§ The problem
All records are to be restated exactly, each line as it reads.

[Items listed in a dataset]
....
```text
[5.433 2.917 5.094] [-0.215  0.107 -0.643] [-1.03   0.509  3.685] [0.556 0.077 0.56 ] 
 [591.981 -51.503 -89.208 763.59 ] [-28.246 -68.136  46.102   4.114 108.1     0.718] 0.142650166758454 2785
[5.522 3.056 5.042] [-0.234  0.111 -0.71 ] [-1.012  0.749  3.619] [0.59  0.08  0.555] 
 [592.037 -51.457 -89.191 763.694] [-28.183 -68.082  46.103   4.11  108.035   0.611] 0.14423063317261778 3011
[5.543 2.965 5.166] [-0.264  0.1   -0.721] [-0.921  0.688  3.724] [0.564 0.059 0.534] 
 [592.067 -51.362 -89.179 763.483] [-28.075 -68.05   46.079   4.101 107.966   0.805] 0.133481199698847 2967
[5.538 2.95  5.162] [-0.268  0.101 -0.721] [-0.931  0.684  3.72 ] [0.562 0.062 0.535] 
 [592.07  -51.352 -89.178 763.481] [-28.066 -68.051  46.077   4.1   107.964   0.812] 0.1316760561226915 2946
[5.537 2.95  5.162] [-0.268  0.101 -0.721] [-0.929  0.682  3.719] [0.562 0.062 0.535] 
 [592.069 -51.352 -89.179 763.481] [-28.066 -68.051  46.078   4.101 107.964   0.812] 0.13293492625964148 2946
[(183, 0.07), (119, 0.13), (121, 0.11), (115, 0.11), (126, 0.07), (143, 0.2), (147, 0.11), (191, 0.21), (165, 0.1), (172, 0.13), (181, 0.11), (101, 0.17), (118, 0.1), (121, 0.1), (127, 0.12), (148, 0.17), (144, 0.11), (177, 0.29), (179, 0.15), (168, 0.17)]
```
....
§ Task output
```text
[5.433 2.917 5.094] [-0.215  0.107 -0.643] [-1.03   0.509  3.685] [0.556 0.077 0.56 ] 
 [591.981 -51.503 -89.208 763.59 ] [-28.246 -68.136  46.102   4.114 108.1     0.718] 0.142650166758454 2785
[5.522 3.056 5.042] [-0.234  0.111 -0.71 ] [-1.012  0.749  3.619] [0.59  0.08  0.555] 
 [592.037 -51.457 -89.191 763.694] [-28.183 -68.082  46.103   4.11  108.035   0.611] 0.14423063317261778 3011
[5.543 2.965 5.166] [-0.264  0.1   -0.721] [-0.921  0.688  3.724] [0.564 0.059 0.534] 
 [592.067 -51.362 -89.179 763.483] [-28.075 -68.05   46.079   4.101 107.966   0.805] 0.133481199698847 2967
[5.538 2.95  5.162] [-0.268  0.101 -0.721] [-0.931  0.684  3.72 ] [0.562 0.062 0.535] 
 [592.07  -51.352 -89.178 763.481] [-28.066 -68.051  46.077   4.1   107.964   0.812] 0.1316760561226915 2946
[5.537 2.95  5.162] [-0.268  0.101 -0.721] [-0.929  0.682  3.719] [0.562 0.062 0.535] 
 [592.069 -51.352 -89.179 763.481] [-28.066 -68.051  46.078   4.101 107.964   0.812] 0.13293492625964148 2946
[(183, 0.07), (119, 0.13), (121, 0.11), (115, 0.11), (126, 0.07), (143, 0.2), (147, 0.11), (191, 0.21), (165, 0.1), (172, 0.13), (181, 0.11), (101, 0.17), (118, 0.1), (121, 0.1), (127, 0.12), (148, 0.17), (144, 0.11), (177, 0.29), (179, 0.15), (168, 0.17)]
```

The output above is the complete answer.